Know Your Operational Costs
Right from the start you should know what it costs to run your business on a monthly basis. Certainly, there will be some variable costs that change on a monthly basis but you should still have a rough idea of what they are so you can form a budget. If you do not capture all your expenses then you are quite likely to forget about some of them. A few hundred dollars here and there can quickly add up. The easiest way to do this is to draw up a simple spreadsheet. Capture fixed expenses such as rental costs and salaries first, and then have sections for income such as stationary, telecommunications and fuel. These operational costs should form the basis of your budget. They define your break-even point of your business. Bring in less income than that and your business will be in trouble. Always know the target that you need to reach in terms of turnover.
Define Your Payment Dates
Try not to have all your expenses payable at the same time of the month. Most landlords require that you pay the rent up front yet many insurance companies, for example, will allow you to schedule your debit orders for the 10th or 15th of the month. What this does is spread the load of your payments throughout the month. Instead of having to make sure that you have a lump sum of cash available at the end of every month, you need only a portion of your expenses to be covered then and have some more time to get in the balance of your cash before the next batch is payable. It may initially seem like a mission to split up the payment dates but it can make a huge difference to your cash flow.
Be Strict with Your Debtors
This is a trap that too many business owners fall into. They do not want to offend customers and potentially lose out on their business so they bend over backwards to accommodate them and let them get away with paying late on a regular basis. Large companies often use this tactic to help balance their cash flows. The longer they can stave off paying a small business, the greater benefit to them. You don’t have to be aggressive when chasing payments. From the outset with clients, make sure that you clearly communicate your payment terms. Ideally, small businesses should operate on a cash-on-delivery basis but in many industries, this is not possible. Try to have as short a period as possible for payment. Ideally, it should be seven or 14 days. At the outset, it should never be more than 30 days.

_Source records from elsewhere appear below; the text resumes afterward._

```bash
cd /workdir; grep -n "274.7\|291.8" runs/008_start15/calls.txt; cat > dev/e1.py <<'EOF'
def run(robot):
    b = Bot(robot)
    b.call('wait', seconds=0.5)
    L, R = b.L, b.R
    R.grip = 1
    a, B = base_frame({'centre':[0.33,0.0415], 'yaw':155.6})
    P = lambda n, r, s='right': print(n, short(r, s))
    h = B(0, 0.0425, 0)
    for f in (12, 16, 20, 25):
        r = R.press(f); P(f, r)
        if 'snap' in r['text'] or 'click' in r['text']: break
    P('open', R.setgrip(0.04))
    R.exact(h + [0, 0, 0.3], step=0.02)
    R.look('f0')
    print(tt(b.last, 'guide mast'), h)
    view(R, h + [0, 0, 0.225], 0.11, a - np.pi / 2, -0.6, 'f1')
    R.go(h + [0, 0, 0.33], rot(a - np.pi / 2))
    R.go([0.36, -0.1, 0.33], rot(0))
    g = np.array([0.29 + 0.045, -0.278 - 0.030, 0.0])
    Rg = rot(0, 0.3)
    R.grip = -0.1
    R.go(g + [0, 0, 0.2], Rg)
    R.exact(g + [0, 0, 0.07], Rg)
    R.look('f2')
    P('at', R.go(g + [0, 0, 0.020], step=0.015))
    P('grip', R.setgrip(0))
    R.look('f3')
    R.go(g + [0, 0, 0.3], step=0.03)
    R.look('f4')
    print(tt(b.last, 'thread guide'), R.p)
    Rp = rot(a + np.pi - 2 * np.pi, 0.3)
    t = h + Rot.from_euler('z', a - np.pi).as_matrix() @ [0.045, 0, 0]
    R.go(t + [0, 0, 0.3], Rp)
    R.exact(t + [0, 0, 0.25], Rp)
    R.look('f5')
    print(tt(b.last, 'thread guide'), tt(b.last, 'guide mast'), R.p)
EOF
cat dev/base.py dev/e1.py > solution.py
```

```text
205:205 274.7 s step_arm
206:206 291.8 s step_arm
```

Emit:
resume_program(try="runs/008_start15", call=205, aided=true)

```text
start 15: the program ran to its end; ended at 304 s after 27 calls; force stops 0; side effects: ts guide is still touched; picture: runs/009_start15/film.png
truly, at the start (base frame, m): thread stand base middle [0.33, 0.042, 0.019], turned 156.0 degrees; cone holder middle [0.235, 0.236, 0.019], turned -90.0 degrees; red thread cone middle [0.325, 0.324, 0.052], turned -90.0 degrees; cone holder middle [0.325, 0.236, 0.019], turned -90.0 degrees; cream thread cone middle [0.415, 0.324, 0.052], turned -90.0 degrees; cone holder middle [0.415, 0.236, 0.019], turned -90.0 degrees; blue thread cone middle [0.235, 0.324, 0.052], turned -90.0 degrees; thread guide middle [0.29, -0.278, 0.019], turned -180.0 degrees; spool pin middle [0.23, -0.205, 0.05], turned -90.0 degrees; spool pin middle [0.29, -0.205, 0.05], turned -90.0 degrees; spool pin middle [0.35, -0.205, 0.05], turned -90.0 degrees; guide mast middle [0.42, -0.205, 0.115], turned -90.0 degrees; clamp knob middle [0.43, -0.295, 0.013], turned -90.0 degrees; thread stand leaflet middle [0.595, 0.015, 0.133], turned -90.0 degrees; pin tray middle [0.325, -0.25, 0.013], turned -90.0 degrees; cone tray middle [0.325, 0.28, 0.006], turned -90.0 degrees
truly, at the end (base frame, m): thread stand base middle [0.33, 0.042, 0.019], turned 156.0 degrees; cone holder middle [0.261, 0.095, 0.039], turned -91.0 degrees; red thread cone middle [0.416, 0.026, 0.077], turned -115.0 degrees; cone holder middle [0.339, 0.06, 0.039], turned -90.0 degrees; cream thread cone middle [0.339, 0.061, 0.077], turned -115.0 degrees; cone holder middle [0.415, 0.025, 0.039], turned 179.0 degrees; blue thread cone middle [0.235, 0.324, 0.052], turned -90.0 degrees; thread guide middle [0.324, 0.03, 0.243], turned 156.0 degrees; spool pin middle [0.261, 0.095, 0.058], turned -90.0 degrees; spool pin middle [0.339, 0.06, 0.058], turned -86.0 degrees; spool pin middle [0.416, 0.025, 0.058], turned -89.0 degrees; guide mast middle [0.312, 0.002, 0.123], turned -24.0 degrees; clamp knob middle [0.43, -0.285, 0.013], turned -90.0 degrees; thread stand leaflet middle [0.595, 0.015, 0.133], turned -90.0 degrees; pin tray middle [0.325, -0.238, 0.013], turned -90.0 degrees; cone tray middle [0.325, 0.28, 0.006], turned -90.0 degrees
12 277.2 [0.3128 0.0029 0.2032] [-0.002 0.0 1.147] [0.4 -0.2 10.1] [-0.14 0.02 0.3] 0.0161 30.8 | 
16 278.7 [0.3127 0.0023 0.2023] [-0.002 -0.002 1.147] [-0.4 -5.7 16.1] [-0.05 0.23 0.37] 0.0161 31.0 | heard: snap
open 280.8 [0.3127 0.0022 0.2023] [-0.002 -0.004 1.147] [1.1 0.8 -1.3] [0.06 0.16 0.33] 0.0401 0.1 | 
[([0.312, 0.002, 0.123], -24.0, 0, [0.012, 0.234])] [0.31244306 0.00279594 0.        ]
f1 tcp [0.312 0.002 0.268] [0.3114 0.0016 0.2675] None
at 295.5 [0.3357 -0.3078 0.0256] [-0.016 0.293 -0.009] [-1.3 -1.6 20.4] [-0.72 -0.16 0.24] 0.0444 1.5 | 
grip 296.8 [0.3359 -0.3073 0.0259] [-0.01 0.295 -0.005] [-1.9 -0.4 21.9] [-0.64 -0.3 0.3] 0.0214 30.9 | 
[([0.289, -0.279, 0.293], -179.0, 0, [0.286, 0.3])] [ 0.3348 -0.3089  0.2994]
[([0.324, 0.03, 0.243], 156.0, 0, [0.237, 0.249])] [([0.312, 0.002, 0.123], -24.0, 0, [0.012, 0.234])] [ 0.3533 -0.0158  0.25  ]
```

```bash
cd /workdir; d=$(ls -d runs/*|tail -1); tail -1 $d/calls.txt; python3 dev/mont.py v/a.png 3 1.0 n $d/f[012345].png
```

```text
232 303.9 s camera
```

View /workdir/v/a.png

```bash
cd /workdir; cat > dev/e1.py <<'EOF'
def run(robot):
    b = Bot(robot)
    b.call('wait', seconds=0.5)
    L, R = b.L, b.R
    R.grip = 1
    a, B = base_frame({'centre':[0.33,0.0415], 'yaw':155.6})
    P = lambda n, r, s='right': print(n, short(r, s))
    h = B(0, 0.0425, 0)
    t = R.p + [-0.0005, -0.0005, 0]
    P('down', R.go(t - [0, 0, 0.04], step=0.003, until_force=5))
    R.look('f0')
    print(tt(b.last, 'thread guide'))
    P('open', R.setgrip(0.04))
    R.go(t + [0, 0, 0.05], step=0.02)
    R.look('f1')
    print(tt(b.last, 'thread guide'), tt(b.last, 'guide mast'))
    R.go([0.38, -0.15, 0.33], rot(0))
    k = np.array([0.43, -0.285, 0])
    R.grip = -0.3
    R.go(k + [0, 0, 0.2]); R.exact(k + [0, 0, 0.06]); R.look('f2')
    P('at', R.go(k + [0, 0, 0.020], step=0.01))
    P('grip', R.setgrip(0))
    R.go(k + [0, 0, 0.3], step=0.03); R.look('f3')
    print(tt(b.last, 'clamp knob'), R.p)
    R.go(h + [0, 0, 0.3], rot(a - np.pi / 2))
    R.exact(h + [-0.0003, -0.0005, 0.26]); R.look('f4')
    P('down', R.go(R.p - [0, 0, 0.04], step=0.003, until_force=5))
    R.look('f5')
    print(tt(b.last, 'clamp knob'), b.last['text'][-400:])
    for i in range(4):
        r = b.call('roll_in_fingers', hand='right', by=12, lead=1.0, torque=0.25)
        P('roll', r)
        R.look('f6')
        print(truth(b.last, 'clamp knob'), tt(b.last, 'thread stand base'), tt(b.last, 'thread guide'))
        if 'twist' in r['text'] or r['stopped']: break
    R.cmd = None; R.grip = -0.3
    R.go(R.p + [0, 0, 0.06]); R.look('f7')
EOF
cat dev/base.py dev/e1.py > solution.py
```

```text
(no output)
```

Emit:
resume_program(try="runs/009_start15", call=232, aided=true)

If it is seven days then clearly state this on your invoice and when you make delivery. If after the eighth day you have still not received payment, make a phone call to find out if it has been processed. If it has but doesn’t yet reflect in your account, let your client know that you will call to confirm as soon as it does. This is a polite way of letting them know that you watch and manage your cash flow closely and that they cannot get away with delaying payments.
Make Sure You Have a Wide Customer Base
Many small businesses start with just one or two major clients. While this is great initially, think of what will happen if that big client delays payment or doesn’t pay at all. How will that affect your cash flow? It is much better to have lots of smaller amounts of cash consistently coming into your business than to depend on one or two large payments every month. To have large clients is great but make sure you can break even without their payments. That way, you will always have a strong cash flow.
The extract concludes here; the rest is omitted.